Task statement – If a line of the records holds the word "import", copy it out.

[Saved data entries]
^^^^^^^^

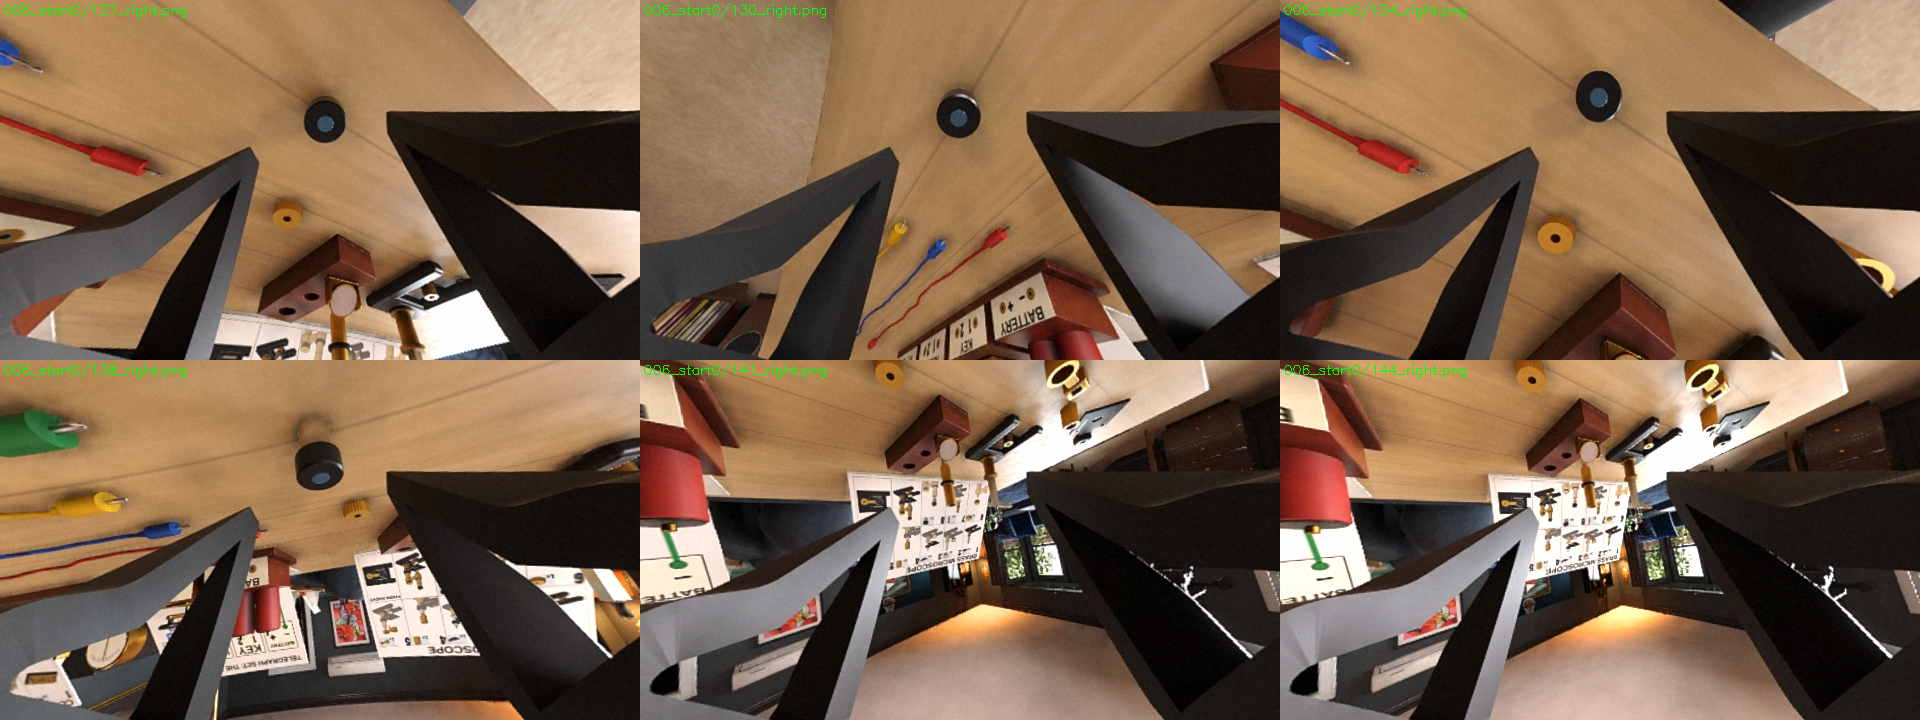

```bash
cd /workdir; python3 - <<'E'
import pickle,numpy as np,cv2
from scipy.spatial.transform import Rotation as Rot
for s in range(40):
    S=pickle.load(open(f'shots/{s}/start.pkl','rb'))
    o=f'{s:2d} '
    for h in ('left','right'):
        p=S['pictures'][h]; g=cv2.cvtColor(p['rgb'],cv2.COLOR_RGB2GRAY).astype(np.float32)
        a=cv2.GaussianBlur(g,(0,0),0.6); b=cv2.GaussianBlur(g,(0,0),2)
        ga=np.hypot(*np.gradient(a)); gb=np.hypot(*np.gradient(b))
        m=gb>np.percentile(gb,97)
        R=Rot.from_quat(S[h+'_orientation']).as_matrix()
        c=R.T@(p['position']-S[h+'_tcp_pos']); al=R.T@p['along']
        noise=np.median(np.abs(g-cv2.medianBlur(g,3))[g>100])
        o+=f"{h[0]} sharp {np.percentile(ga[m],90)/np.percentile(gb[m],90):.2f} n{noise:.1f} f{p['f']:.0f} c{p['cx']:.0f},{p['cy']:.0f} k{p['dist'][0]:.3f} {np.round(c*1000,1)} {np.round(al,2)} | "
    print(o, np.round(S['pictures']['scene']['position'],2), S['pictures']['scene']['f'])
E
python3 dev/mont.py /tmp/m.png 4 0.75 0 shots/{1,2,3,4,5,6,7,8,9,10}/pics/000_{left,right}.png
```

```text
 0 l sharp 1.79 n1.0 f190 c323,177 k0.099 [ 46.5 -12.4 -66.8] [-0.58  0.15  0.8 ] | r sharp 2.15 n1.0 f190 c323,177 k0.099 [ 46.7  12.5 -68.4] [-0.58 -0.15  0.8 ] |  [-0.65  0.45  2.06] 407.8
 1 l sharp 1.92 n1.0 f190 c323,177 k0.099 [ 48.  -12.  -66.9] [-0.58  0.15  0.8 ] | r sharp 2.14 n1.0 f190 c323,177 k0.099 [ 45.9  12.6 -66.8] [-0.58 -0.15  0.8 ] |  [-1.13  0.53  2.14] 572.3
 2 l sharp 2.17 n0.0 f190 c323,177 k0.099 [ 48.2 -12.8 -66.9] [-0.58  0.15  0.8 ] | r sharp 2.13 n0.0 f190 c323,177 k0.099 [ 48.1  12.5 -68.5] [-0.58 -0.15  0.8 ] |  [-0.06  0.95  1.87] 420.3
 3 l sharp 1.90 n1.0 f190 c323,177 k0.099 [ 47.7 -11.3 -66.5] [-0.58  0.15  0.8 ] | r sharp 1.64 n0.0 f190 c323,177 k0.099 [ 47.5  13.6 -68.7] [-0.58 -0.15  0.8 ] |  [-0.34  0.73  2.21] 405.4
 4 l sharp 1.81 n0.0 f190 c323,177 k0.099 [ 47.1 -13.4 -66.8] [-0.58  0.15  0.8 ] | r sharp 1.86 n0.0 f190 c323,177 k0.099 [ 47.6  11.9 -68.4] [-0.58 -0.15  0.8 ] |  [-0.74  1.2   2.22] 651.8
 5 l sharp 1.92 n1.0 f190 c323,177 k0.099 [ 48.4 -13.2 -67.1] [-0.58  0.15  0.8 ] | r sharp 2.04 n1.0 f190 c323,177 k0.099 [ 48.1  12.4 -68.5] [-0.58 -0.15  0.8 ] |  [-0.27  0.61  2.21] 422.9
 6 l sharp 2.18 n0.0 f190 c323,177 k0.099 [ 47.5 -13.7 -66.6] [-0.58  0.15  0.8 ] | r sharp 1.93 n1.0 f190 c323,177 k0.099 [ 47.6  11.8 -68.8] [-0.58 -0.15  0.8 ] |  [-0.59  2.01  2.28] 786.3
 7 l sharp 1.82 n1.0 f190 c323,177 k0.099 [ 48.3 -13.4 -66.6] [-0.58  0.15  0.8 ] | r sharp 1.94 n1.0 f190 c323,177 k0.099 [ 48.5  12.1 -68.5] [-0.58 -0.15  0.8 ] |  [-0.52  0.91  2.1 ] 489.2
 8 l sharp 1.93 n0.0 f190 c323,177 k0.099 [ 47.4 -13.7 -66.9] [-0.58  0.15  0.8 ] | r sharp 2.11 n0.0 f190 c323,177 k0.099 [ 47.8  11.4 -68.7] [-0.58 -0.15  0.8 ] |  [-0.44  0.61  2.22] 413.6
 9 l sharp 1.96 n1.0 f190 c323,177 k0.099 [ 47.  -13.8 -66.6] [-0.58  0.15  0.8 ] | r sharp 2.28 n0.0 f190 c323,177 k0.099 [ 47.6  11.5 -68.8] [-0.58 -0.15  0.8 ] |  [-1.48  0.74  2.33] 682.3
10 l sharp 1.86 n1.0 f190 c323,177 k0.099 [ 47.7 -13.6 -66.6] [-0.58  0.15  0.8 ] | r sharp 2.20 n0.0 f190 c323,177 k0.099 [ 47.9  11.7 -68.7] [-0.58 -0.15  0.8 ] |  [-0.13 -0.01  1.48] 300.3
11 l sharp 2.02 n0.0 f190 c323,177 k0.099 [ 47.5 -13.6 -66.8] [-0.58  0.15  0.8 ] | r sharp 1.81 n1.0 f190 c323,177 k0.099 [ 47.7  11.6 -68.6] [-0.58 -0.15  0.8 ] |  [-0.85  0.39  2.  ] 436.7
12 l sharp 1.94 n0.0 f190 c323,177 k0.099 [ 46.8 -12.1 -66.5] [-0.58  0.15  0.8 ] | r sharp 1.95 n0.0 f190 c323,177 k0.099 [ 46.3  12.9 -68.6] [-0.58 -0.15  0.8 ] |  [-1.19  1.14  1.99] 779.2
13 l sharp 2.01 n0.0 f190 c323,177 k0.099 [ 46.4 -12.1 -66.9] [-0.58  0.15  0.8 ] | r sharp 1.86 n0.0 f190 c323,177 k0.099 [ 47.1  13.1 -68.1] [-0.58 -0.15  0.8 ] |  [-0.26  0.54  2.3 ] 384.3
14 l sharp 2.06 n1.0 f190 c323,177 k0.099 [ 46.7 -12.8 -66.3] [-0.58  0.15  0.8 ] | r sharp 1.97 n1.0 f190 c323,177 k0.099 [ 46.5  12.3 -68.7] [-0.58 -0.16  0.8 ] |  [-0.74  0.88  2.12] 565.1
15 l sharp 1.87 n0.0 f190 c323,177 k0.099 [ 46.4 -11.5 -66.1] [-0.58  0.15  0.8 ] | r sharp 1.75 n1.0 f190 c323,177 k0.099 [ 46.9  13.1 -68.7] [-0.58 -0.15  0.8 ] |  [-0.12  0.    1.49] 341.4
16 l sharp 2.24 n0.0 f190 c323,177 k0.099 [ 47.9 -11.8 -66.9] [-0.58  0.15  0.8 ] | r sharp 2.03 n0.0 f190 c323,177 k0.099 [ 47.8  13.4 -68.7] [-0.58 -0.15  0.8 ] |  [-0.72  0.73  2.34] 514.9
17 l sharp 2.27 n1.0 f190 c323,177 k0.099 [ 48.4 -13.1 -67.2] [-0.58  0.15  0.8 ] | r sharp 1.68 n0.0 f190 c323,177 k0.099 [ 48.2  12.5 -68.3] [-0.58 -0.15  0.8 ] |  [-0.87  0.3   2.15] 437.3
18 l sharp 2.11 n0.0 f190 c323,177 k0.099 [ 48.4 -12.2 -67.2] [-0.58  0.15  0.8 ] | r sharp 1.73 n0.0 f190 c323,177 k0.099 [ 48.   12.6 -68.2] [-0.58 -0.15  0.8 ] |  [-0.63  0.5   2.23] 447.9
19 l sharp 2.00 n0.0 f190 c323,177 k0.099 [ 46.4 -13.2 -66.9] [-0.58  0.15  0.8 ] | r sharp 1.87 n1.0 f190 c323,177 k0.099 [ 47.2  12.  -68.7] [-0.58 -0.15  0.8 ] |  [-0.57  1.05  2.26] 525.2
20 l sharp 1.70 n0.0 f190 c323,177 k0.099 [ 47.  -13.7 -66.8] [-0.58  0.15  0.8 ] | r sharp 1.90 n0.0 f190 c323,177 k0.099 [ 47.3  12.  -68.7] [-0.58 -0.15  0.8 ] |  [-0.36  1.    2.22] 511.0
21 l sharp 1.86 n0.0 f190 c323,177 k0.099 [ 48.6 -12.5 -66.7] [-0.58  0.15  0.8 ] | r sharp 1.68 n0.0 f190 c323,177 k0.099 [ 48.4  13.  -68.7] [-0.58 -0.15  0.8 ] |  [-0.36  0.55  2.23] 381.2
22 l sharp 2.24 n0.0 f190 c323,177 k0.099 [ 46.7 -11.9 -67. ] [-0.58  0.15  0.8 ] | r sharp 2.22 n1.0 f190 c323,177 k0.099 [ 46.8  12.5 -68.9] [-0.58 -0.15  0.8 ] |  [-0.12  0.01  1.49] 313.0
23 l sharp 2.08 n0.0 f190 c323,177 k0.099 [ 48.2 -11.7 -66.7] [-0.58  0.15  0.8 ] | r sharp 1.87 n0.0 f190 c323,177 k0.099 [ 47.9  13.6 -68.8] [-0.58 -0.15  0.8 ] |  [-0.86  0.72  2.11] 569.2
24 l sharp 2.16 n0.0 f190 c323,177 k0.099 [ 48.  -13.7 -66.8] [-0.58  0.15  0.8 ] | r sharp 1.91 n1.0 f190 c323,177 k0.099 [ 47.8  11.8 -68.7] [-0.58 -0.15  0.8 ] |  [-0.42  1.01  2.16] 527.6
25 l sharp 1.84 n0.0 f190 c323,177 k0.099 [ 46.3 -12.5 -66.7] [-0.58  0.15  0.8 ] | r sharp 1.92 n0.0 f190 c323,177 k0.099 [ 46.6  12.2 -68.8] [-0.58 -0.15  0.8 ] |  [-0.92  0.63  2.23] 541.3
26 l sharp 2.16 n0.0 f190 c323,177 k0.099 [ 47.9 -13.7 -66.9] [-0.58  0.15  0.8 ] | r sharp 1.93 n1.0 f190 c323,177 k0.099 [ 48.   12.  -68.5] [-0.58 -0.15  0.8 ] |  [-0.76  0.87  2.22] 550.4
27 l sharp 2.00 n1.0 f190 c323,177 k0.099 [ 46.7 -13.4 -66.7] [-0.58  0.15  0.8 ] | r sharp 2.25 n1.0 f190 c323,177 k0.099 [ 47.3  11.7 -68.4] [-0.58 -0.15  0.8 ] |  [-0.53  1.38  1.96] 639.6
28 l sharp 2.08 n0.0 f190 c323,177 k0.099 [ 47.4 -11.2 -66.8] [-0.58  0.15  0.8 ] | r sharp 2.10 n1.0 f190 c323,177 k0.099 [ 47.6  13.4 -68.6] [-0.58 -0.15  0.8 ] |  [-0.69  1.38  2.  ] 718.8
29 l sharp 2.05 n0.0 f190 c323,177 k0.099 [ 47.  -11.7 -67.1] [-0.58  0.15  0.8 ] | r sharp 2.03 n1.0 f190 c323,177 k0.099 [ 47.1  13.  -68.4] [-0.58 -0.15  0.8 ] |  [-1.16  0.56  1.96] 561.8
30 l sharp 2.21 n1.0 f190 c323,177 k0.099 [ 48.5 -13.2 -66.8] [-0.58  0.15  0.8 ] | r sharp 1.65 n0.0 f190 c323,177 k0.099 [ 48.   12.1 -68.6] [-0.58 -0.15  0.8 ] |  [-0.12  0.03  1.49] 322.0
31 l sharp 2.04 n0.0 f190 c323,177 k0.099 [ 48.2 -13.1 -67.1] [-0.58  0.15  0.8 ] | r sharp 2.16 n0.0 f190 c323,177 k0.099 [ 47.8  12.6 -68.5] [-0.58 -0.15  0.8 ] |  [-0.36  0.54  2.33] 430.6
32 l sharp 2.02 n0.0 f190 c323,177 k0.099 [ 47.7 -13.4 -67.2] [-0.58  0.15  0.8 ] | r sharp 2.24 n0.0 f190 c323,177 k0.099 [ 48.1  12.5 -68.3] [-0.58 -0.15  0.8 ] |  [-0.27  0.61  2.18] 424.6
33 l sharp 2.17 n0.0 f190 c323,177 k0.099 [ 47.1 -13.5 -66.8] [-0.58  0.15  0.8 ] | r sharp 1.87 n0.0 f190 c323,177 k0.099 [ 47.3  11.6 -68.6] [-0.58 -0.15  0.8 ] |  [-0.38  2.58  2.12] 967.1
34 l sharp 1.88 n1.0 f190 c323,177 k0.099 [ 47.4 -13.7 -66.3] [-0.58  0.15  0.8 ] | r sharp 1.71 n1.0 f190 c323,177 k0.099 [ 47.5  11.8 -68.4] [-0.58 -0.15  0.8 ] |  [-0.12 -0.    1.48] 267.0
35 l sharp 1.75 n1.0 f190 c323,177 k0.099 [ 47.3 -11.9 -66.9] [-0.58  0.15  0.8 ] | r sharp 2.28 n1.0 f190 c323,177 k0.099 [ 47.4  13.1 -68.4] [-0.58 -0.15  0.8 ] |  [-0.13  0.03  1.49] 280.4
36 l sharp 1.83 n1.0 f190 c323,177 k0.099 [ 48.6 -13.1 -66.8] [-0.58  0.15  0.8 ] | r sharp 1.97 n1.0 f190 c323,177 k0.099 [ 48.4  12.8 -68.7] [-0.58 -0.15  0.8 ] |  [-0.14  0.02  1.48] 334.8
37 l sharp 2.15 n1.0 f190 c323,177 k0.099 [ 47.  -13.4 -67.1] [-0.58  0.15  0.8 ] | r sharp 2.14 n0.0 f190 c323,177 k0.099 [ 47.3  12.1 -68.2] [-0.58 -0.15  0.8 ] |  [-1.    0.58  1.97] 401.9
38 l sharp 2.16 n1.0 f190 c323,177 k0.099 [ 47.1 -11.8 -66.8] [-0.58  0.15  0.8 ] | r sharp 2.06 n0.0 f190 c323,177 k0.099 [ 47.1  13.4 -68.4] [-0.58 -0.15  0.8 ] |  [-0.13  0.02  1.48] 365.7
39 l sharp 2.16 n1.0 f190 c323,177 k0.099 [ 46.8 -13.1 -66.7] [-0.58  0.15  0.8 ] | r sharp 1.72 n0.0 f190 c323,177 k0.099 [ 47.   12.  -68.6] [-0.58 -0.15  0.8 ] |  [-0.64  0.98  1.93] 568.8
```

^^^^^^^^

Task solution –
import pickle,numpy as np,cv2
from scipy.spatial.transform import Rotation as Rot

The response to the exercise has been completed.